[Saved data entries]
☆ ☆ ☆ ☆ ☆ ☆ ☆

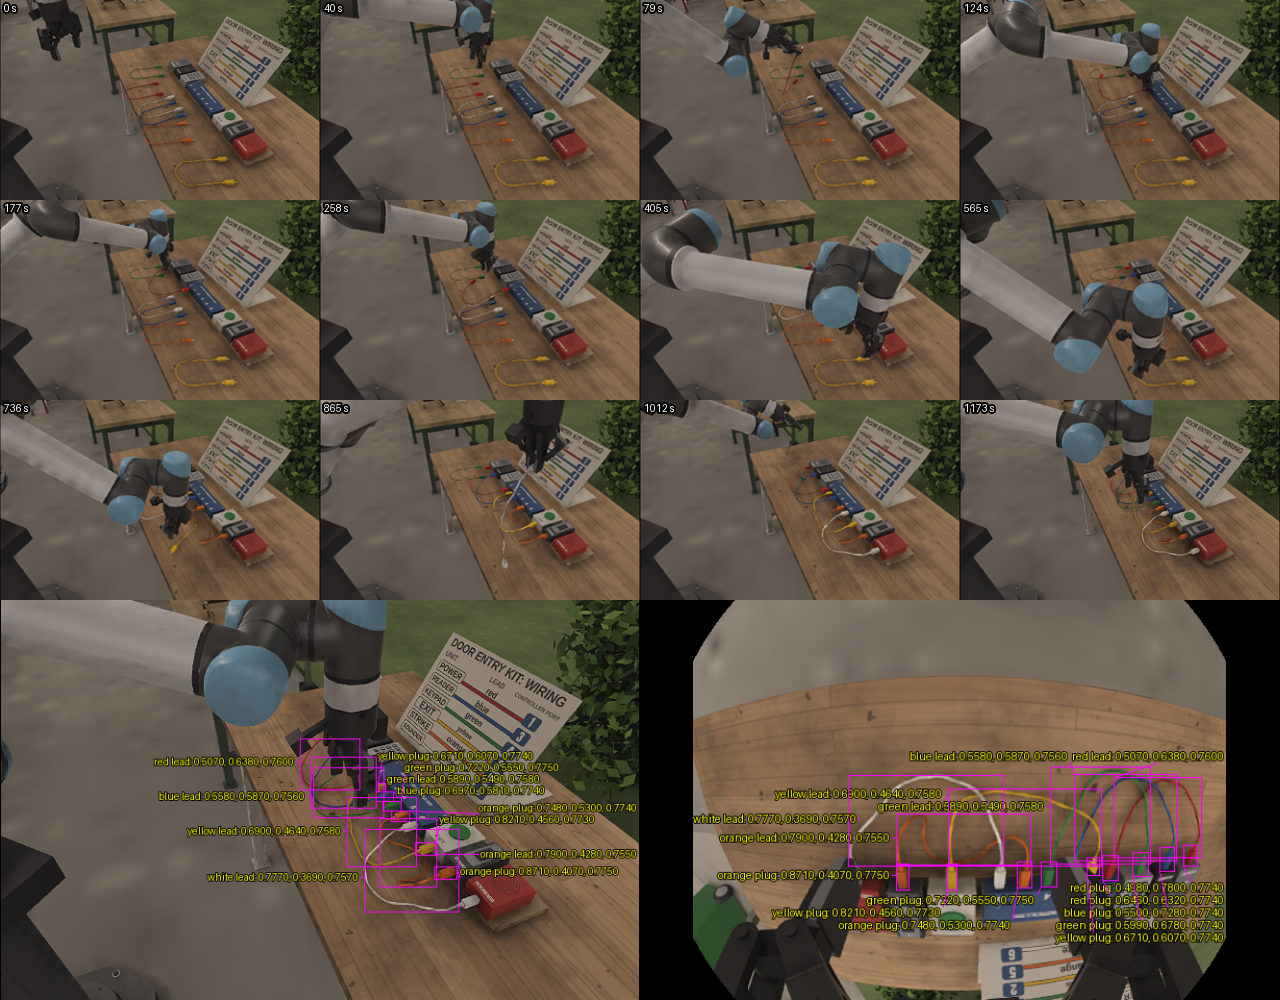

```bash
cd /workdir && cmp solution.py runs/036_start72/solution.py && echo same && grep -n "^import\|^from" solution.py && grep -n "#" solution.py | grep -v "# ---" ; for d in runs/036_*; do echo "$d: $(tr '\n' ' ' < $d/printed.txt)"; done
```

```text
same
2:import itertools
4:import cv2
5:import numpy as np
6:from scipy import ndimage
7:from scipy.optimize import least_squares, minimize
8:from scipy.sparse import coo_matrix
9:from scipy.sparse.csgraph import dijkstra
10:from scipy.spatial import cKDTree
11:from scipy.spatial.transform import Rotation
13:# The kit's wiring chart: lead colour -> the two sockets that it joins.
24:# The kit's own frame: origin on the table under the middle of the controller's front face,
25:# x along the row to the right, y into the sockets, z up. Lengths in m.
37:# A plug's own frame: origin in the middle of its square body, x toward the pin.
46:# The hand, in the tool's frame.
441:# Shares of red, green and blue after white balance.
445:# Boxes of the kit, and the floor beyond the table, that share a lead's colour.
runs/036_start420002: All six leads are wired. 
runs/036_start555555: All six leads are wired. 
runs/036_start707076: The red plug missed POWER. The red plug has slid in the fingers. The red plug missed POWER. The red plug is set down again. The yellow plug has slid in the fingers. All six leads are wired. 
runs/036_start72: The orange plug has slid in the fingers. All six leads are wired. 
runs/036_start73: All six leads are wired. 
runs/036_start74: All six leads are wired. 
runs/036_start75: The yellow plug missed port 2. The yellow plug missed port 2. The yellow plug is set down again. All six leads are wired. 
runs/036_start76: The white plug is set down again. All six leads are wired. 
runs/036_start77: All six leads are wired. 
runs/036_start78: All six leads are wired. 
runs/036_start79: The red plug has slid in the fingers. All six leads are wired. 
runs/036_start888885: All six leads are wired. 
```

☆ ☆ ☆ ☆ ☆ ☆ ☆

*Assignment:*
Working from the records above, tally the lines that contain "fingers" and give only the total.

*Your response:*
3